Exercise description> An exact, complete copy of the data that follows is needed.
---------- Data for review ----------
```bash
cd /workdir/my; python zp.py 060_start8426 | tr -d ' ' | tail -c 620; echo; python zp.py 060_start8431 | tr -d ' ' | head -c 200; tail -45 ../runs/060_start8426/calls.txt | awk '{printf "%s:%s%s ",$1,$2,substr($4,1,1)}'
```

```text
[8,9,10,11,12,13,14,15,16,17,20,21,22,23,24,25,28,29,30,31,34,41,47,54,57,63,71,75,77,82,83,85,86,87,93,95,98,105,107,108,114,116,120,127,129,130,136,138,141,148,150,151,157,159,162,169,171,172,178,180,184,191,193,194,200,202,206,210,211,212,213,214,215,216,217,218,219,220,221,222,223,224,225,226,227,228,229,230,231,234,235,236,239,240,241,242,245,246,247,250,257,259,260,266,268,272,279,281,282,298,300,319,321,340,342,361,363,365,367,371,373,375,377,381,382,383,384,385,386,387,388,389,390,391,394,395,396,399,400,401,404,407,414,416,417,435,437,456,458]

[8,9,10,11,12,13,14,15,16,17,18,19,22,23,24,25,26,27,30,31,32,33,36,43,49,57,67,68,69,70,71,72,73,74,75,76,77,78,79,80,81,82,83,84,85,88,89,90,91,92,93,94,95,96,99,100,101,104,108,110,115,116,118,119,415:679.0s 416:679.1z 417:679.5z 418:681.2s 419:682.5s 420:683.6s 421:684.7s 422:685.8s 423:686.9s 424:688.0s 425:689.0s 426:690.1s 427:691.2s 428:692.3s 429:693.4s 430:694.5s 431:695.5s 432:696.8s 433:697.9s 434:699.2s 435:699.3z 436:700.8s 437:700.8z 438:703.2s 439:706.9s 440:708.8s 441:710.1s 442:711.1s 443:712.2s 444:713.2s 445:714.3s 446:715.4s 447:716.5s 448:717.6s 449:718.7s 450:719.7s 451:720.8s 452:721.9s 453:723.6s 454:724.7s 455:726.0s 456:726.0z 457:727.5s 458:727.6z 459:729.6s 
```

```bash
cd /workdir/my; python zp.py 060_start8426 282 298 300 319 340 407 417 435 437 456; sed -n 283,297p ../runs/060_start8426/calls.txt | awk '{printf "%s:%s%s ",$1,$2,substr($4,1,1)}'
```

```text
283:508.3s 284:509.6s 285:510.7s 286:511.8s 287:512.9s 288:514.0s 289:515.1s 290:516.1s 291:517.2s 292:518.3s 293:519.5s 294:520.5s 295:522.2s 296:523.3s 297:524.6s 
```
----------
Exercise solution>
```bash
cd /workdir/my; python zp.py 060_start8426 | tr -d ' ' | tail -c 620; echo; python zp.py 060_start8431 | tr -d ' ' | head -c 200; tail -45 ../runs/060_start8426/calls.txt | awk '{printf "%s:%s%s ",$1,$2,substr($4,1,1)}'
```

```text
[8,9,10,11,12,13,14,15,16,17,20,21,22,23,24,25,28,29,30,31,34,41,47,54,57,63,71,75,77,82,83,85,86,87,93,95,98,105,107,108,114,116,120,127,129,130,136,138,141,148,150,151,157,159,162,169,171,172,178,180,184,191,193,194,200,202,206,210,211,212,213,214,215,216,217,218,219,220,221,222,223,224,225,226,227,228,229,230,231,234,235,236,239,240,241,242,245,246,247,250,257,259,260,266,268,272,279,281,282,298,300,319,321,340,342,361,363,365,367,371,373,375,377,381,382,383,384,385,386,387,388,389,390,391,394,395,396,399,400,401,404,407,414,416,417,435,437,456,458]

[8,9,10,11,12,13,14,15,16,17,18,19,22,23,24,25,26,27,30,31,32,33,36,43,49,57,67,68,69,70,71,72,73,74,75,76,77,78,79,80,81,82,83,84,85,88,89,90,91,92,93,94,95,96,99,100,101,104,108,110,115,116,118,119,415:679.0s 416:679.1z 417:679.5z 418:681.2s 419:682.5s 420:683.6s 421:684.7s 422:685.8s 423:686.9s 424:688.0s 425:689.0s 426:690.1s 427:691.2s 428:692.3s 429:693.4s 430:694.5s 431:695.5s 432:696.8s 433:697.9s 434:699.2s 435:699.3z 436:700.8s 437:700.8z 438:703.2s 439:706.9s 440:708.8s 441:710.1s 442:711.1s 443:712.2s 444:713.2s 445:714.3s 446:715.4s 447:716.5s 448:717.6s 449:718.7s 450:719.7s 451:720.8s 452:721.9s 453:723.6s 454:724.7s 455:726.0s 456:726.0z 457:727.5s 458:727.6z 459:729.6s 
```

```bash
cd /workdir/my; python zp.py 060_start8426 282 298 300 319 340 407 417 435 437 456; sed -n 283,297p ../runs/060_start8426/calls.txt | awk '{printf "%s:%s%s ",$1,$2,substr($4,1,1)}'
```

```text
283:508.3s 284:509.6s 285:510.7s 286:511.8s 287:512.9s 288:514.0s 289:515.1s 290:516.1s 291:517.2s 292:518.3s 293:519.5s 294:520.5s 295:522.2s 296:523.3s 297:524.6s 
```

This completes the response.